Dozens of women cradling children with stick-like limbs had gathered under a tree where Desma, an MSF nurse from Kenya, had set up a table to dish out rehydration sachets for babies in danger of dying from diarrhea.
Her brisk approach and frequent smiles seemed to help lift the malaise as she weighed screaming children in a sling suspended under the branches like a giant catapult, noting down evidence of malnutrition. Numbers weren’t necessary: infants wore the faces of old men.
The women waited in the shade with epic stoicism, recounting their ordeals like so many of Africa’s survivors with the same casual tone I might use to describe watching the new Star Wars film.
Of course the Nuer tribesmen had stolen our cows, one woman explained. Wouldn’t you do the same if the drought had wiped out your crops and left you with nothing to eat apart from water lilies plucked from the marsh? Our Dinka warriors are too weak to fight, they haven’t eaten.
Women often go bare-breasted in the heat of southern Sudan, where children run around wearing nothing but waistbands of beads and men carry spears. The ladies under the tree were no different.
“Look, I have no milk for my baby,” one said, clutching her withered right breast and pointing the nipple up toward my face. “How am I going to feed my child?”
PEACE DEAL
All this in what should have been a place of celebration. The northern government in Khartoum and the southern rebels of the Sudan People’s Liberation Army had signed a peace deal in January to worldwide applause. On paper at least, Africa’s longest civil war was over.
Unlike the relatively young conflict in Sudan’s western Darfur region, fighting in the south has raged on an off for almost half a century. But now the country had defied the cynics: peace seemed possible.

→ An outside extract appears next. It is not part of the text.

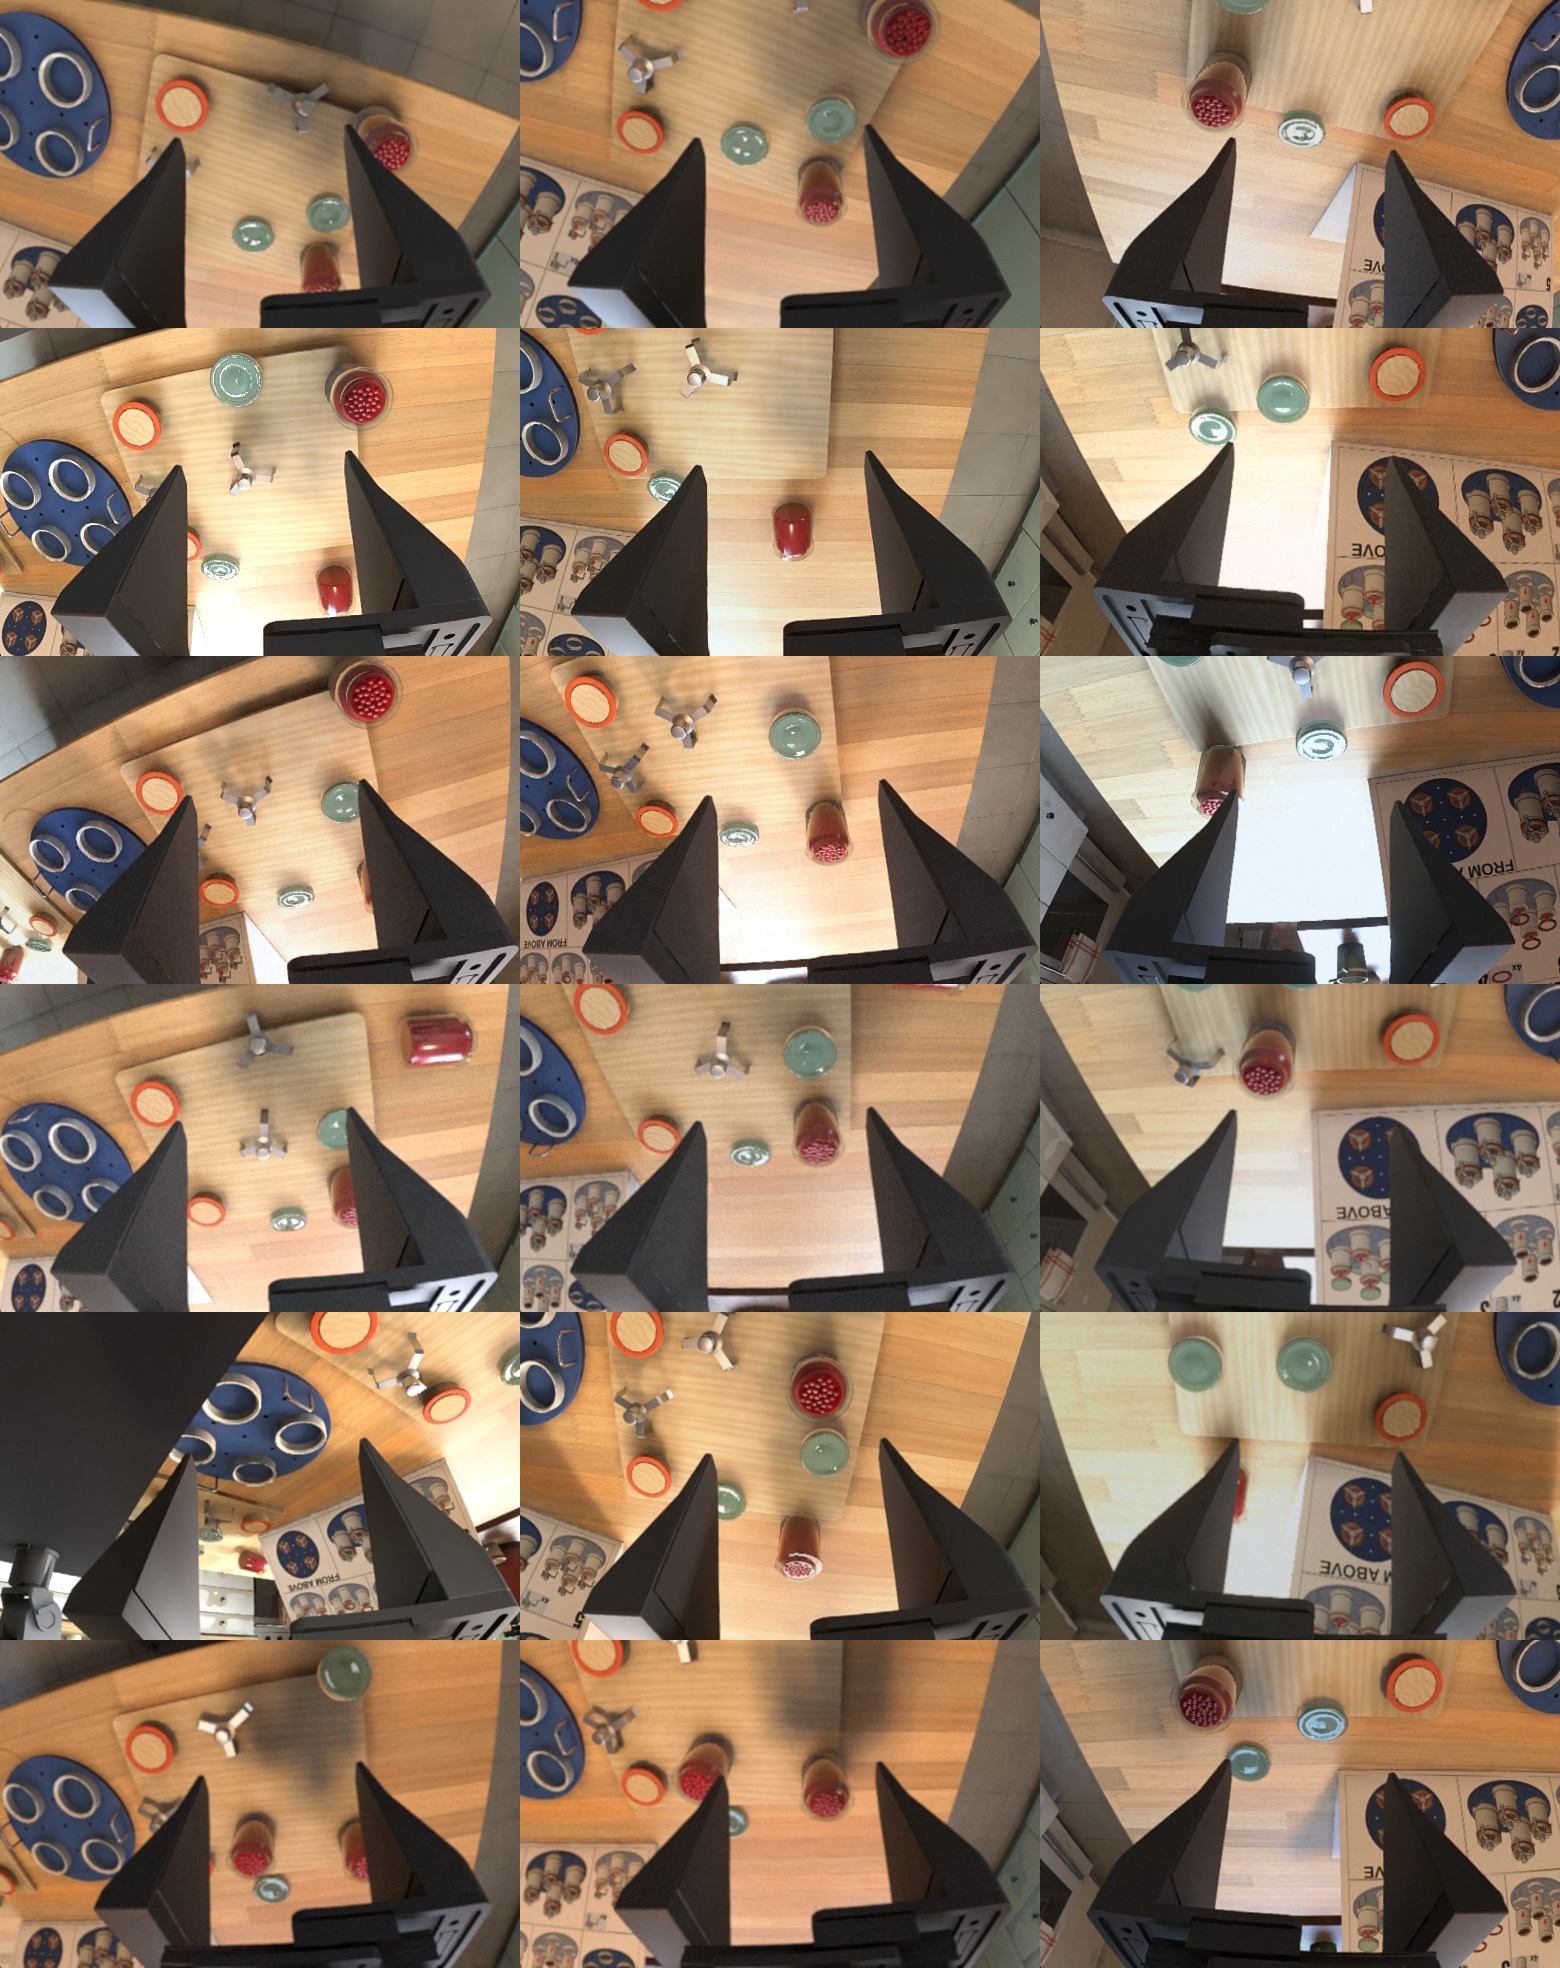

Rich countries meeting in Oslo had promised billions of dollars in reconstruction aid only a few weeks before our visit — but where was the money? Not in Paliang.
Emergency warehouses in neighboring Kenya were empty — donors had not been willing to buy the necessary food.
A woman in green beckoned. I followed with Reuters photographer Antony Njuguna and cameraman David Mwangi, watching the back of the willowy figure as she led us past her hut.
Reaching into the branches of a tree, she plucked handfuls of scrubby leaves. Crushing them in a wooden mortar, she placed her haul in an aluminum pot perched on three stones over a fire. A young man named Kerubinyo — the custodian of one of Paliang’s bicycles — translated as the water boiled.
His forehead bore the horizontal scars of Dinka initiation rites. “I wish I could wipe them off,” he said. “They are useless.”
Straining the dark green juice, women rolled the leaves into golf-ball sized clods and popped them into their mouths, chomping slowly and forcing themselves to swallow.
Their children clustered around a second pot: the feast was quickly done.
It was time to go. Unlike in many parts of Africa, Kerubinyo did not ask for a tip for his help, avoiding that moment of awkward eye contact with a new acquaintance that means a few dollars must change hands. He pointed instead to his stomach: “It hurts,” he said. “Can you help?”
Heading back to the MSF Land Cruiser I passed the boy lying in the dust. A faint movement stirred his ribs: he was breathing. I realized I had been mistaken — he had not been abandoned — a woman was sitting a few yards away watching.
Mother and son would starve together.